Study shows 50 percent of female murder victims slain by intimate partner in New York State

Domestic violence killings in New York state more than doubled other types of homicides over a recent one-year period, statistics revealed last week.

The data issued by the state Division of Criminal Justice Services showed a near 25 percent spike in the number of “intimate partner” homicides from 2007 to 2008 — and the increase was 45 percent in counties outside New York City.

And while only 4 percent of male homicide victims 16 and older were killed by an intimate partner in 2008, the figure was nearly 50 percent for women 16 and older.

“That is a stunning statistic,” said Amy Barasch, executive director of the state Office for the Prevention of Domestic Violence, which advises and trains state leaders and agencies.
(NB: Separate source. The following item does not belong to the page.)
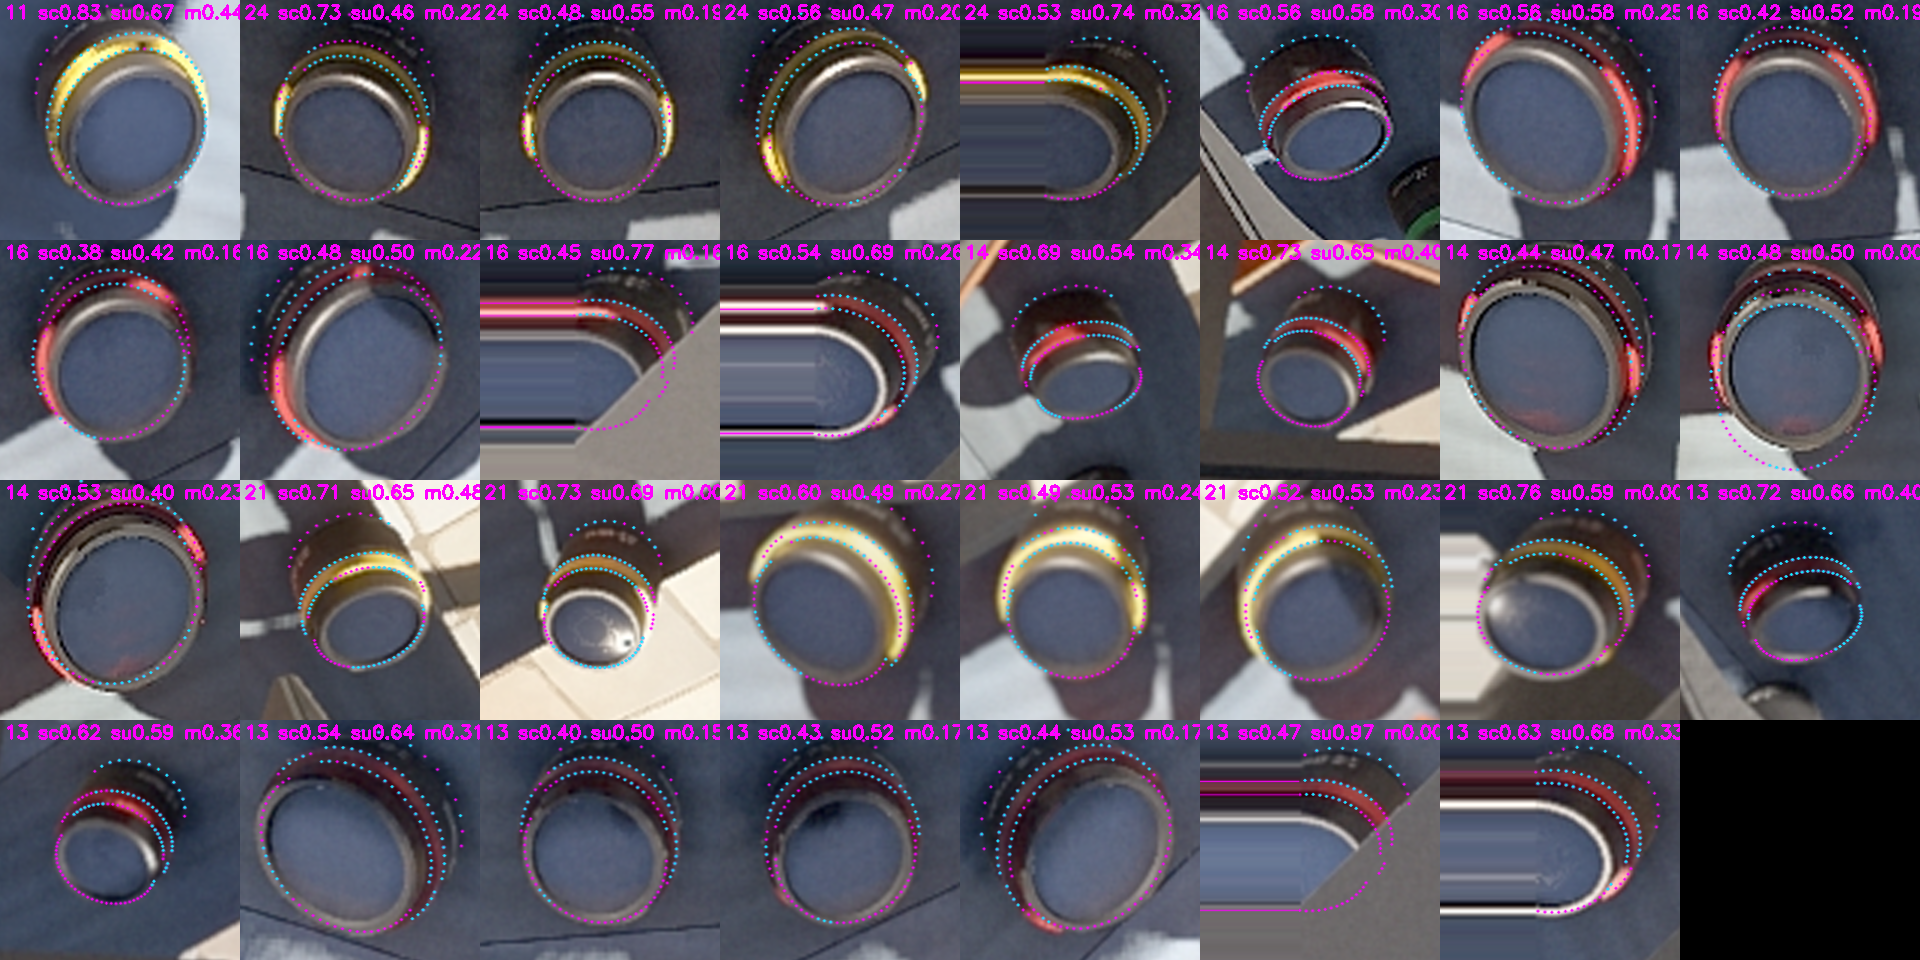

Overall, the numbers showed domestic killings — those involving intimate partners, family members or children — represented 147 of the state’s 830 homicide victims in 2008. By contrast, 137 of the state’s 803 homicide victims in 2007 were killed by domestic violence.

That means domestic killings increased 7.3 percent, compared to the 2.6 percent increase for other homicides.

The hike was among several trends reported among the categories that included gender, age and race as well as location within the state.

Among the findings, released at the start of Domestic Violence Awareness Month:

While women represented less than 10 percent of the non-domestic homicide victims statewide in 2008, they accounted for nearly 75 percent of the victims in intimate partner killings.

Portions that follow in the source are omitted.